There is a new volunteer at the Douglas County Public Library. Trace, a 4 ½ year old black Labrador therapy dog is all ears when first to third graders read to him from a book that is special to them.
A third grade student, Riley McHenry, had chosen “Gus the Greedy Puppy” by Jenny Dale for her reading session with Trace. Riley and Trace made themselves comfortable in an oversized chair at the library, and Riley read to Trace with animation and confidence.
Trace’s trainer, Terry Lynn Cuyler, had to give Trace subtle hand signals from time to time to keep him focused on the story.
Trace needs time to get used to each child, but within a few minutes he positioned his head in Riley’s lap, and was listening contentedly to Riley’s enthusiastic reading.
After about 15 minutes of listening Trace needed a break like any other 4 1/2 year old. “He really enjoyed that,” Cuyler said.
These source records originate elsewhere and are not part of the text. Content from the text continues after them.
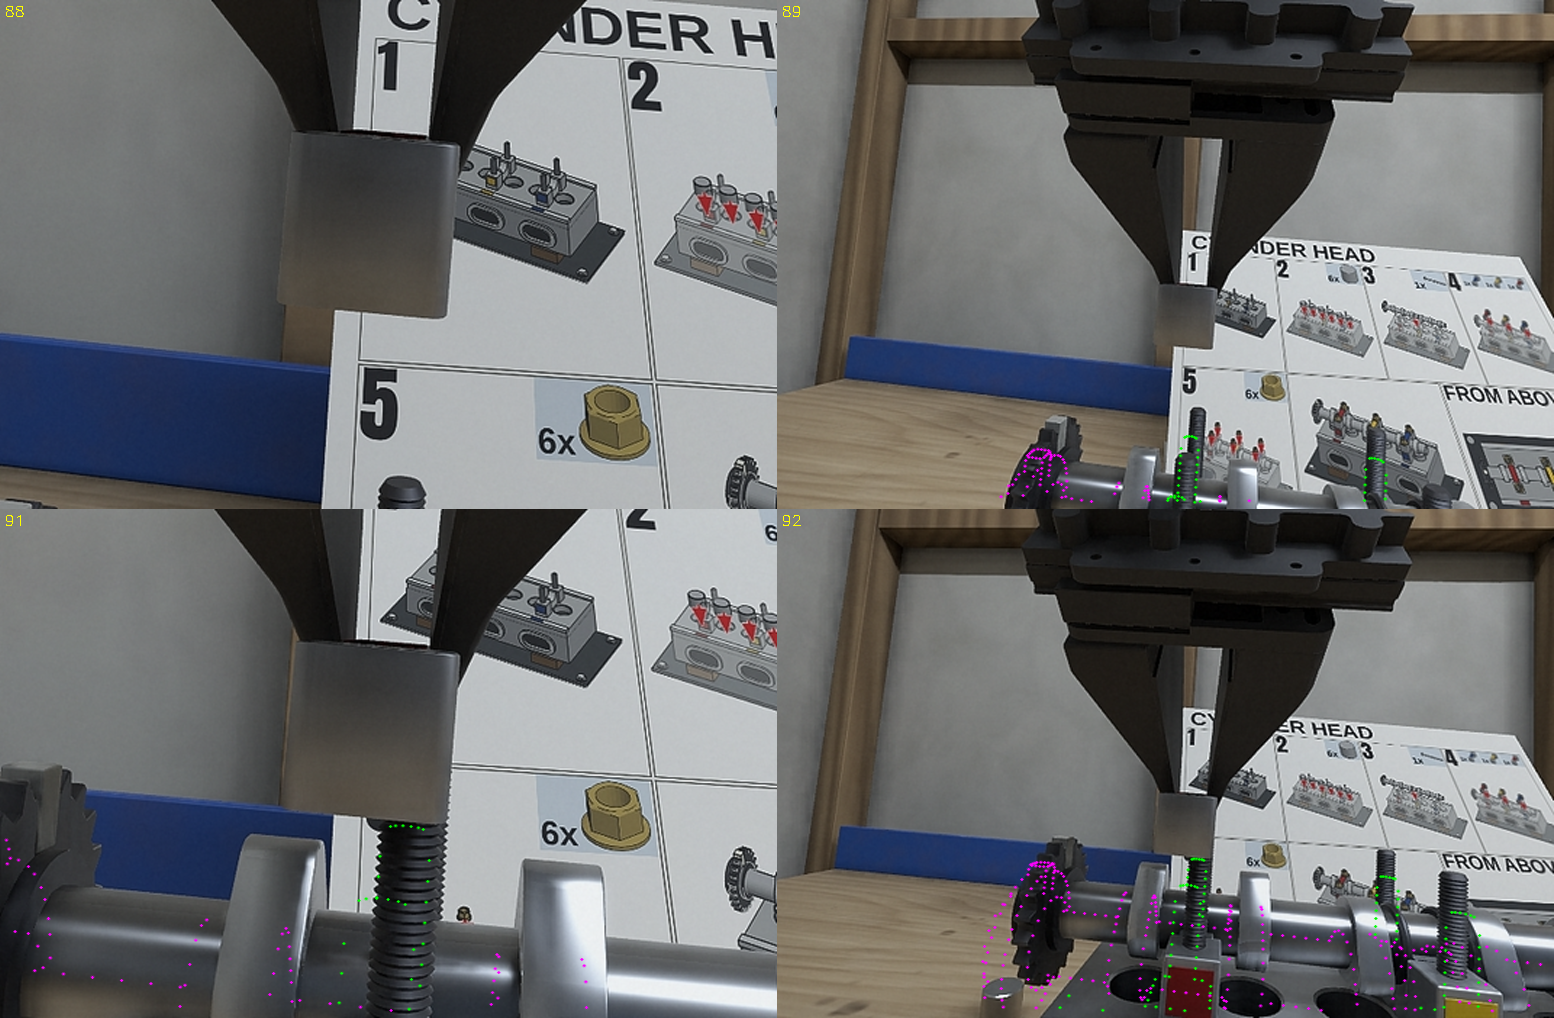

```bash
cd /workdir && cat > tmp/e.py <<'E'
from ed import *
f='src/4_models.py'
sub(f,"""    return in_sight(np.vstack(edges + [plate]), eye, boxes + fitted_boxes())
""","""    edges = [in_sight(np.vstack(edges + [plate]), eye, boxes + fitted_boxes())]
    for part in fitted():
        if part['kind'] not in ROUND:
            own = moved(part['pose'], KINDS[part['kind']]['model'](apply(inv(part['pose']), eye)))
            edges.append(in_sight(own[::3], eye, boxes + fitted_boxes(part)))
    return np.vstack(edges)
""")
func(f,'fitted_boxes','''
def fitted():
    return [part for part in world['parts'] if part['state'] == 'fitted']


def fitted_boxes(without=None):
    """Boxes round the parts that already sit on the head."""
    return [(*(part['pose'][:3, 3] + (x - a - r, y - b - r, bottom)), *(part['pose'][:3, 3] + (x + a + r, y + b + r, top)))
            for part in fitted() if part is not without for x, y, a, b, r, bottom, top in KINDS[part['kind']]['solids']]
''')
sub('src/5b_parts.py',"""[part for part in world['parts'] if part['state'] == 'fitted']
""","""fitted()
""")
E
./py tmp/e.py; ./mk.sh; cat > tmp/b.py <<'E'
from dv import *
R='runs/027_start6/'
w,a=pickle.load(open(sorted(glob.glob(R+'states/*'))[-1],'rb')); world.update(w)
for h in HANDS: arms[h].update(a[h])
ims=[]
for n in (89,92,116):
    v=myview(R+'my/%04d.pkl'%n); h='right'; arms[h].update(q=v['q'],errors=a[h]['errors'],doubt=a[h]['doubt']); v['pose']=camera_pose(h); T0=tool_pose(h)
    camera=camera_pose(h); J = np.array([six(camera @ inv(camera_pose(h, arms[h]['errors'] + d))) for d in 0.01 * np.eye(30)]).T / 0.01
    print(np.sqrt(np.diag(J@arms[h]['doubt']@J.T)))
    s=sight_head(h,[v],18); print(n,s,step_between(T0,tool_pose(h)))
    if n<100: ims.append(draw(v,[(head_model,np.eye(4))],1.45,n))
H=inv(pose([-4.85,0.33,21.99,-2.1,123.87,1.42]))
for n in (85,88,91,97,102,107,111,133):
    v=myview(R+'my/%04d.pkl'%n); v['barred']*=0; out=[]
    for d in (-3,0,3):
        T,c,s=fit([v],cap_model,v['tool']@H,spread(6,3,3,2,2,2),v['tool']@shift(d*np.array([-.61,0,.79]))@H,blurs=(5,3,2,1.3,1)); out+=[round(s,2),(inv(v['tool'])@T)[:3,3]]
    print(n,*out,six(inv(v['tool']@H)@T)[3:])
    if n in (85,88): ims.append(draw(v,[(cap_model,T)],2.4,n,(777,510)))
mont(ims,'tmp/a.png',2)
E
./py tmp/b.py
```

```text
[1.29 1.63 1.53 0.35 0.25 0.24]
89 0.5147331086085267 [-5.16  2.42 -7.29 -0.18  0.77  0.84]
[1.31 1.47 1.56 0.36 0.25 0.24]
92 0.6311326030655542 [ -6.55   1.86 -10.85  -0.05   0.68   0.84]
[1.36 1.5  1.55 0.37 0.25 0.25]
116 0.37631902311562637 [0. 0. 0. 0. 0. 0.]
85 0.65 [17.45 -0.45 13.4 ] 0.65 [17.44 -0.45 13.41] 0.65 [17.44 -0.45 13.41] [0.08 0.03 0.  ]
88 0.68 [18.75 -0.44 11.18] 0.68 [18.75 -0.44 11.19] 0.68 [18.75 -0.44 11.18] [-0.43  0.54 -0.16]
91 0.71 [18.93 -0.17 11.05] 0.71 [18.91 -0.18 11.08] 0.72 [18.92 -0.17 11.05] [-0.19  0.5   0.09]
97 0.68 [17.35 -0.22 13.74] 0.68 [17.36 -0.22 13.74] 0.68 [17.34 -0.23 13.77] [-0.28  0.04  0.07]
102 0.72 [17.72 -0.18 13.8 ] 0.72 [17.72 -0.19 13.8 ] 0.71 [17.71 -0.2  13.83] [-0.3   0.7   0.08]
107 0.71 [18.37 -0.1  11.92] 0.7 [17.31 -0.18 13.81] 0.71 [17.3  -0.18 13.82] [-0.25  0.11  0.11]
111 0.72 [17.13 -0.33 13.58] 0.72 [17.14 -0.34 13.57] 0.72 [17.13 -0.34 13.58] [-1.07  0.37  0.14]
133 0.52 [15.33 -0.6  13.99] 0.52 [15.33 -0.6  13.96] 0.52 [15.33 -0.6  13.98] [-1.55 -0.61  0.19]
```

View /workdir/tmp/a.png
Riley loved it. ”I love animals, and I like to read books,” she said. She also loves horses, playing violin, skiing, and drawing.
Riley’s parents, Kelli and Billy McHenry and her younger sister Ansley, were also at the library.
Both McHenry’s are teachers and they visit the library at least every other week. “When Riley saw the notice about reading to the dog, she wanted to sign up right away,” Kelli said. Riley was even willing to give her horseback riding a miss for the opportunity to read her favorite book to Trace. Kelli said, “We really appreciate them offering this service.”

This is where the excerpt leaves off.